For two years, my friends Cassie and Satoshi organized a potluck in the lobby of one of the dorms every Saturday, and invited anyone who wanted to to join them. We spent hours there, eating haystacks off of paper plates and debating politics, or munching on sandwiches and reading quietly as snow fell outside.
One of my favorite memories from those years was on a magical Saturday night one April, when so much rain had fallen that the woods flooded and we paddled through them in an inflatable boat my friend kept in her trunk.
Back on dry land after this adventure, we had a potluck. I had brought my culinary pride and joy at the time, which I made using hand-me-down tools in my dorm’s dingy kitchen: vegan potato salad. In our high spirits that evening, one of us accidentally knocked the bowl and all of its untouched contents onto the ground. The potato salad was so good — and we were so hungry — that we knelt in the dirt, shoulder to shoulder, with forks outstretched, and carefully ate all of the salad that wasn’t touching the ground anyway.
Here is the recipe for that salad:
Melodie’s Vegan Potato Salad
(Makes a generous portion as a side, at a potluck - scale as you see fit)
Several yellow or red potatoes, skins on, diced then boiled in very salty water for 15 minutes
1-3 cloves of raw garlic, minced
1 bunch green onions, sliced
1 bunch fresh dill, chopped
1 cup or so dill pickles, chopped
2-3 large lemons, zested and juiced
Good olive oil, drizzled till it coats the potatoes evenly
1-2 tbsp Dijon mustard
Kosher salt and fresh ground black pepper
Combine all ingredients while potatoes are still warm, seasoning to taste.

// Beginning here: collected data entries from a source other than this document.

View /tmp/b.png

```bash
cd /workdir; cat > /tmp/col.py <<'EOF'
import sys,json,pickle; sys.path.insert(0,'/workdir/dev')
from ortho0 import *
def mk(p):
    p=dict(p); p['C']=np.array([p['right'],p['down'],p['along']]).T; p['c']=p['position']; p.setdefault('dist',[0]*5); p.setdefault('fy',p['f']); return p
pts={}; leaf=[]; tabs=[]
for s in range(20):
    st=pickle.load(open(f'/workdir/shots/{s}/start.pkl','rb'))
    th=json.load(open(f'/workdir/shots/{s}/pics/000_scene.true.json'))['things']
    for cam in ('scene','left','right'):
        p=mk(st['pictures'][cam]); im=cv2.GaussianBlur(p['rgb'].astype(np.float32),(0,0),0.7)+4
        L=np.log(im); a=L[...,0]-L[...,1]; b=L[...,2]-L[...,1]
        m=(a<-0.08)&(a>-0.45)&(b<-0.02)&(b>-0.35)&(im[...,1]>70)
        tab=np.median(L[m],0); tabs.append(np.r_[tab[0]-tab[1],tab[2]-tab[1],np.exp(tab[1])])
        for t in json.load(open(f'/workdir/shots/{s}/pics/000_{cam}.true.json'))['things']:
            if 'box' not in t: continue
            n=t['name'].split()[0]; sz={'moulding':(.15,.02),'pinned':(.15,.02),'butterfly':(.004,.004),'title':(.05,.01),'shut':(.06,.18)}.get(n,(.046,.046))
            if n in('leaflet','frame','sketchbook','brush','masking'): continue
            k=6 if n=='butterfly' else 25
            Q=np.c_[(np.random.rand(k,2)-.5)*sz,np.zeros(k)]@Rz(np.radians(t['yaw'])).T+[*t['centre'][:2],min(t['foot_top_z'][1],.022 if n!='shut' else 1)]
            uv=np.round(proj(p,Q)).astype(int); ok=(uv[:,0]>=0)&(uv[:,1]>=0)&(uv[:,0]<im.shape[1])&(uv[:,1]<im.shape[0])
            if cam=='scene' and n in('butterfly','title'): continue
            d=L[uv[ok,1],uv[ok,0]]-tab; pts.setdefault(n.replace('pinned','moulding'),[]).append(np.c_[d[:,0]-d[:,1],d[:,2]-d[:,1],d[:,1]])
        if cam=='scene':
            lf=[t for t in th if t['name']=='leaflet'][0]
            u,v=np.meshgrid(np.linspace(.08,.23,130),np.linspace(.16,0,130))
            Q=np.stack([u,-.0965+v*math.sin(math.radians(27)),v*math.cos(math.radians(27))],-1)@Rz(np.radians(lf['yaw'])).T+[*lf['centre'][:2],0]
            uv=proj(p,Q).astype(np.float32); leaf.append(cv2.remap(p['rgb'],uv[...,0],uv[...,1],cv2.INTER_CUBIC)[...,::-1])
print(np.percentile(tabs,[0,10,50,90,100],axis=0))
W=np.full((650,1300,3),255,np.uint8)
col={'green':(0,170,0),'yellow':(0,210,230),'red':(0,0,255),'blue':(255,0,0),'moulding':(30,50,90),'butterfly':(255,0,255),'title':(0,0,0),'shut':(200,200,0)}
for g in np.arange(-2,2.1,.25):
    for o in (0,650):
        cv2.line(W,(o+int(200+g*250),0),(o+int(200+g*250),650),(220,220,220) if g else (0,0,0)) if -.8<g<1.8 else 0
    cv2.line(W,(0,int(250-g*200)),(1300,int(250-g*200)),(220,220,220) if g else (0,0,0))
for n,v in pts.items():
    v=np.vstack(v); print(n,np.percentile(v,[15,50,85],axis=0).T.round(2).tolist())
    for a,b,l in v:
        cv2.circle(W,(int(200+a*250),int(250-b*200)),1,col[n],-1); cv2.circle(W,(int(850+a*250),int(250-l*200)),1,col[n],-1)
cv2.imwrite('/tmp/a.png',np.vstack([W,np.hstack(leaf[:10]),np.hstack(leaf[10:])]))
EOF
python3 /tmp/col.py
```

If possible, allow potato salad to soak up dressing for at least one hour before serving. Serve room temperature or cold. Dirt is optional; company is highly encouraged.
When it comes to crowded tables, what should I add to my syllabus?
I want to hear from you, whether it’s in the comments on this post or in emails to me directly at roschmansyllabus@substack.com!
Bilbo, for what it is worth, learns a great lesson in hospitality from his adventures in The Hobbit. In The Fellowship of the Ring, sixty years later, Bilbo throws a lavish “long-expected party” for his 111th birthday, and feeds nearly every person in his community continuously for more than seven hours straight.